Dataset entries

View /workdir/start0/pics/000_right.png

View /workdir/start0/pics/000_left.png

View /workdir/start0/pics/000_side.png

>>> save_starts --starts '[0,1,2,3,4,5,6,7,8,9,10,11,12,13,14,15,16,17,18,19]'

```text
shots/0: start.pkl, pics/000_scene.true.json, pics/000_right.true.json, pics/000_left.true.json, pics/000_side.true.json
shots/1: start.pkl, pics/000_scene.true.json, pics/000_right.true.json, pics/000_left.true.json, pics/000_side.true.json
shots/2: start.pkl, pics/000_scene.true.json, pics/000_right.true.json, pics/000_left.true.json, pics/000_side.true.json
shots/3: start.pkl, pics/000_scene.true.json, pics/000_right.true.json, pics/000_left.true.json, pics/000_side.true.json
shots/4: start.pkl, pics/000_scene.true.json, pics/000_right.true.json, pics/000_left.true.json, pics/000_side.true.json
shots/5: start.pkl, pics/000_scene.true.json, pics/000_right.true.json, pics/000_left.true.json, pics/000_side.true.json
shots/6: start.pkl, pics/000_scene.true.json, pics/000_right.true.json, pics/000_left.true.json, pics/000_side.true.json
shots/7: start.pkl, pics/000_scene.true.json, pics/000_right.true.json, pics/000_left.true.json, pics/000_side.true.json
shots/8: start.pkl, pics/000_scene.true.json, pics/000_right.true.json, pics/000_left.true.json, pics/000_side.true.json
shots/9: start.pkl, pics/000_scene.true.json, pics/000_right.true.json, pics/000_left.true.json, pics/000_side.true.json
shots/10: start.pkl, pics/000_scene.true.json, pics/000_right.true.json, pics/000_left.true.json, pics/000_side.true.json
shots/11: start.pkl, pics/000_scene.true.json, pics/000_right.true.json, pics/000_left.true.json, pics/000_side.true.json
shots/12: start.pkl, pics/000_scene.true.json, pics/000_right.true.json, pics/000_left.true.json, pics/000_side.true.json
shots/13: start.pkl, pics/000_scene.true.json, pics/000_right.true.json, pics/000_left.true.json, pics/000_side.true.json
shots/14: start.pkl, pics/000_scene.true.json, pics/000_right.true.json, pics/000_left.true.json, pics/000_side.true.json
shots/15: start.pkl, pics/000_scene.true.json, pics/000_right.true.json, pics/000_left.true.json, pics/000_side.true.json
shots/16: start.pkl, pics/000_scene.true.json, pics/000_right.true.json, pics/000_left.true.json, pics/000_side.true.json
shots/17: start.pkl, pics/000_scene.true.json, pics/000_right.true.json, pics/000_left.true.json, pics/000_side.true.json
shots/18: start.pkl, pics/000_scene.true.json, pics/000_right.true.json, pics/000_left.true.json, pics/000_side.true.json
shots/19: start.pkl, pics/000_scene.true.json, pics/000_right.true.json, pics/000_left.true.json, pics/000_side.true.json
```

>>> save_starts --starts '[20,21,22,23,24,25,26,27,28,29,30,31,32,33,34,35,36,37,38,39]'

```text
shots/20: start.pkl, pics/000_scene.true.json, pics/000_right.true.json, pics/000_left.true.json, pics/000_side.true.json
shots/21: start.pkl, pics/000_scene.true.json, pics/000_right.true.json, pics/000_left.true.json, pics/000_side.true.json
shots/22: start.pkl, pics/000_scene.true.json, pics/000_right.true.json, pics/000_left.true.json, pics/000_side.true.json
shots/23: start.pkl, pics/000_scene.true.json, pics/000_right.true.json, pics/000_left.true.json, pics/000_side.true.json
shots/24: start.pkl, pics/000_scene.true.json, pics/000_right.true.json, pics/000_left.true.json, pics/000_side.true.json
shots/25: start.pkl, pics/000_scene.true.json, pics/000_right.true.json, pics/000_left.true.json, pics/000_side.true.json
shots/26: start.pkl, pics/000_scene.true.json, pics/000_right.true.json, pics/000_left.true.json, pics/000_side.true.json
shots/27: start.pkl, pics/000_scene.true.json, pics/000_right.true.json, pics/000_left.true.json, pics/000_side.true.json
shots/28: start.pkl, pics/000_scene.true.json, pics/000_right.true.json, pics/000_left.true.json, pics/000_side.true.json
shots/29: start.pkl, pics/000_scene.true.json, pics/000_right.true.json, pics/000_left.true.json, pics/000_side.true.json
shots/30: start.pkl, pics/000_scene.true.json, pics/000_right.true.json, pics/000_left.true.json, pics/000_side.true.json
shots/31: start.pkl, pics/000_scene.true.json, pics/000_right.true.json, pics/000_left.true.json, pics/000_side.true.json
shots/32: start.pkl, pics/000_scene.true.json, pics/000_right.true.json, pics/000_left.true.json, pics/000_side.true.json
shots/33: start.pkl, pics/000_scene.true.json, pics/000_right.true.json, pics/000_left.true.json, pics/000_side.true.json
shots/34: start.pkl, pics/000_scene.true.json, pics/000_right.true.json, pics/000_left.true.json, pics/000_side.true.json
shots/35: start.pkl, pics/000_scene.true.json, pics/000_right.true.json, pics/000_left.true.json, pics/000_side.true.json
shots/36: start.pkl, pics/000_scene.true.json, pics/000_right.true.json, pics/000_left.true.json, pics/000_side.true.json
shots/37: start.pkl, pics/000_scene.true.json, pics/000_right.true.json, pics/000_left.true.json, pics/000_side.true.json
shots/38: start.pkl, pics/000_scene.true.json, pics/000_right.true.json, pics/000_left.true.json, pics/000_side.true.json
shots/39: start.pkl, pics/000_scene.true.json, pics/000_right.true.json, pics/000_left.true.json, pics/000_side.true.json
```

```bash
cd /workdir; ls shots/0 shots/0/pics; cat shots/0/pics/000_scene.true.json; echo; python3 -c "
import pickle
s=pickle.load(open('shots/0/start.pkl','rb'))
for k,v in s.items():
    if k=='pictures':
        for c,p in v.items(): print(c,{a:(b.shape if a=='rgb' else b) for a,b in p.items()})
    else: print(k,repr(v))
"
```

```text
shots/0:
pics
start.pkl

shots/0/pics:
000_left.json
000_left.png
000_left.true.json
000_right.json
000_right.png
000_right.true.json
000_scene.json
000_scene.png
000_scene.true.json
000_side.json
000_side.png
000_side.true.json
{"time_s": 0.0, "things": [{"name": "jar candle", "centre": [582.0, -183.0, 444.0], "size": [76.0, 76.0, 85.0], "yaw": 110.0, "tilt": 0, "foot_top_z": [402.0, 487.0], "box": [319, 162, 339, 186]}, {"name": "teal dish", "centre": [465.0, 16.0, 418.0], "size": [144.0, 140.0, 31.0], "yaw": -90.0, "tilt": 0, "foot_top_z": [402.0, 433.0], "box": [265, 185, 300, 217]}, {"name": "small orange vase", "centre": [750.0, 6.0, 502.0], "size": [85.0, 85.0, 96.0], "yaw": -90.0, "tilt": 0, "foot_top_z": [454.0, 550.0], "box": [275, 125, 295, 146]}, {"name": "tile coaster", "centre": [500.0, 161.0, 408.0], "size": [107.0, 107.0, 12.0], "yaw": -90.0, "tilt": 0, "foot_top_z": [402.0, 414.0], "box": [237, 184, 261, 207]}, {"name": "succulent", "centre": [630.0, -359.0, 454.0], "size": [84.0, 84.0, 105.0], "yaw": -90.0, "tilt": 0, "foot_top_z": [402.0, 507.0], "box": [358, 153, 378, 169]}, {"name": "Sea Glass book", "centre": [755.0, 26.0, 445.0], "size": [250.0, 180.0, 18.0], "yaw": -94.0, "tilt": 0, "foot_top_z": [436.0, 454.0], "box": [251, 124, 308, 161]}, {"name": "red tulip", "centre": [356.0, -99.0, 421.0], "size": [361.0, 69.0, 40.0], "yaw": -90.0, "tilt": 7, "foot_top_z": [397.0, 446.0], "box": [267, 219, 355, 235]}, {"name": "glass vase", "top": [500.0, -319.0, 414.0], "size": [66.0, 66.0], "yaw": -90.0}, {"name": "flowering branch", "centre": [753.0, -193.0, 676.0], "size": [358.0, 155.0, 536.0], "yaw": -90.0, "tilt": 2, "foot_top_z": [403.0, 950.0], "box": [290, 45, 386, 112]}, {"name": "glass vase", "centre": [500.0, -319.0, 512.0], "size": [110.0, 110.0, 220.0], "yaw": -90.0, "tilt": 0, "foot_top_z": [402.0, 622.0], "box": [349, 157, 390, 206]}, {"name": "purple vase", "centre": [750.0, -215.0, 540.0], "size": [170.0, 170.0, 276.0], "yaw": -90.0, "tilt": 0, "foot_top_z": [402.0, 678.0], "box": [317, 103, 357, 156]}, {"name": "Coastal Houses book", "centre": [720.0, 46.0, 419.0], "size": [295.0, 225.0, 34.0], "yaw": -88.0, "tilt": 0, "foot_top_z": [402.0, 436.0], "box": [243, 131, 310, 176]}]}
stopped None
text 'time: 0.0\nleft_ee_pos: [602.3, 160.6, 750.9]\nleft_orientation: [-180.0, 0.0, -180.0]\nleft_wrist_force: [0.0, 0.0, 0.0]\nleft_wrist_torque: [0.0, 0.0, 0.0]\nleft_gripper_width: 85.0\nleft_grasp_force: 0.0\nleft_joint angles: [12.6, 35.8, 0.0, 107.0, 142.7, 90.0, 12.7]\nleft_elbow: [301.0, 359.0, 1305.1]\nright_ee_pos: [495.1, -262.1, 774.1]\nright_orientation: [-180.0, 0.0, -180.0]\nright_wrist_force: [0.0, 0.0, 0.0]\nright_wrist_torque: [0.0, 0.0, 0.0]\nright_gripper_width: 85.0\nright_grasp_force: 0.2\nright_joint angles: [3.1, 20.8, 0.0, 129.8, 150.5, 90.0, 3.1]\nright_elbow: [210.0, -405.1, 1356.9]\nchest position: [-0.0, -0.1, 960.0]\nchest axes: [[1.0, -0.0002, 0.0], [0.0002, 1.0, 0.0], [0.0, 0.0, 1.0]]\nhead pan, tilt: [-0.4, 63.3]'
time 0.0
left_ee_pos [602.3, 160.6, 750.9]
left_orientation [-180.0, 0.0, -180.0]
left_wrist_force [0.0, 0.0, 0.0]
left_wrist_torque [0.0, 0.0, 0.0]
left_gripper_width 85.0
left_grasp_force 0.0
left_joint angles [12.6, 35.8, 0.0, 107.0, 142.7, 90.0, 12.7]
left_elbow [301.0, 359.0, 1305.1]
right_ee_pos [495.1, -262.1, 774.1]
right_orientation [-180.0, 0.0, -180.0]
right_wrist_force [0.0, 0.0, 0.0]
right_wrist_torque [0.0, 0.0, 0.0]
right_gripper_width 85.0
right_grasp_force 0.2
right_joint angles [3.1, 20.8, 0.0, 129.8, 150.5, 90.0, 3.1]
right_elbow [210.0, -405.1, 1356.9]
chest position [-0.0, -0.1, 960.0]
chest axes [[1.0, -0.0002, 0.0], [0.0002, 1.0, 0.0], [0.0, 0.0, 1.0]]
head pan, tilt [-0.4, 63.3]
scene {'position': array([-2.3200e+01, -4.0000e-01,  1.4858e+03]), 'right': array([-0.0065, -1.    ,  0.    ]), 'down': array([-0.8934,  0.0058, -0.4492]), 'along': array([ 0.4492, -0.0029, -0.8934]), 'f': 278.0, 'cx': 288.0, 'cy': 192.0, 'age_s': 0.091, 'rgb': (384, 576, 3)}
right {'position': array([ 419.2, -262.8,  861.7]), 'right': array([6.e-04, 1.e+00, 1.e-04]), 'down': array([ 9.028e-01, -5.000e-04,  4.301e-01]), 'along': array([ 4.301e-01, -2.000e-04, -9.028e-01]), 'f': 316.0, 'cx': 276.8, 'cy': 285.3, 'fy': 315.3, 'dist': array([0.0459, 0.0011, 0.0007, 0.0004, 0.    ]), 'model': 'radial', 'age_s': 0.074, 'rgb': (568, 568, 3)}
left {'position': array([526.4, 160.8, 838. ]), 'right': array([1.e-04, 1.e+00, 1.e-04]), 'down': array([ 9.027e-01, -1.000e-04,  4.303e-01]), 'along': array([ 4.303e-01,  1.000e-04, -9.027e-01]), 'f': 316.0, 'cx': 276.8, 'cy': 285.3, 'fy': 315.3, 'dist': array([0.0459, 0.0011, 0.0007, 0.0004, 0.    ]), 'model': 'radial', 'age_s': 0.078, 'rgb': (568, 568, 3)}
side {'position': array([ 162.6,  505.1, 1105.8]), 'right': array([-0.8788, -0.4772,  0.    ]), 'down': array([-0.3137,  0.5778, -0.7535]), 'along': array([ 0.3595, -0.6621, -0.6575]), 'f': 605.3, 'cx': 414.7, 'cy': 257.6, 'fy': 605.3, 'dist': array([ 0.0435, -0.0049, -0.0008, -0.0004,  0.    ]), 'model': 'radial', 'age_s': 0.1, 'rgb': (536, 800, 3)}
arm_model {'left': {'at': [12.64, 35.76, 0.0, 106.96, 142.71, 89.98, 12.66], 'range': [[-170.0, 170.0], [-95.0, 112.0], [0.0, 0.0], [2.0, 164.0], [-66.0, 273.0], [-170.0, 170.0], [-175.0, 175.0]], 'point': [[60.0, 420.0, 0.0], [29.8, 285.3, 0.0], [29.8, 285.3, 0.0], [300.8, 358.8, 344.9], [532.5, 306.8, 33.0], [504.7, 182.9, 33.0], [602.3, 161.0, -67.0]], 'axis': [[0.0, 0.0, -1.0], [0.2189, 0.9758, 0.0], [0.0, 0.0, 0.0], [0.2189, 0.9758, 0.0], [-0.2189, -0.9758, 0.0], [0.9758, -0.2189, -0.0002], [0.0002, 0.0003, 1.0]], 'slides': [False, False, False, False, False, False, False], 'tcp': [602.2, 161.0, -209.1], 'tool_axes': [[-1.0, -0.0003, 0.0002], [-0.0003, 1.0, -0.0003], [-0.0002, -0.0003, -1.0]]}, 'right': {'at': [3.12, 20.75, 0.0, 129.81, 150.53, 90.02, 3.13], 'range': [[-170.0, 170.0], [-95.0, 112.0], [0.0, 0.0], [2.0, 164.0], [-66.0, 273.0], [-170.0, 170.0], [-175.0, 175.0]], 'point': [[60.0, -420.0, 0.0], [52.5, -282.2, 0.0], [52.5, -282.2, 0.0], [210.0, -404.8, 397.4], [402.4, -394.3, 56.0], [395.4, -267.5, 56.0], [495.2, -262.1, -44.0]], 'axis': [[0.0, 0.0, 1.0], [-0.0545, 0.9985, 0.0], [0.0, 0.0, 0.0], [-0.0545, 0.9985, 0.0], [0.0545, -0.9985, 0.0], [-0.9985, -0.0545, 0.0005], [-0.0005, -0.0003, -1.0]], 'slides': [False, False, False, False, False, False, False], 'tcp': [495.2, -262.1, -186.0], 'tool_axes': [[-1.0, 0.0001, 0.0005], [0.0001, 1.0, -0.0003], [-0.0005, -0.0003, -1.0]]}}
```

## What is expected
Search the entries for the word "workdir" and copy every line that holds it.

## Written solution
View /workdir/start0/pics/000_right.png
View /workdir/start0/pics/000_left.png
View /workdir/start0/pics/000_side.png
cd /workdir; ls shots/0 shots/0/pics; cat shots/0/pics/000_scene.true.json; echo; python3 -c "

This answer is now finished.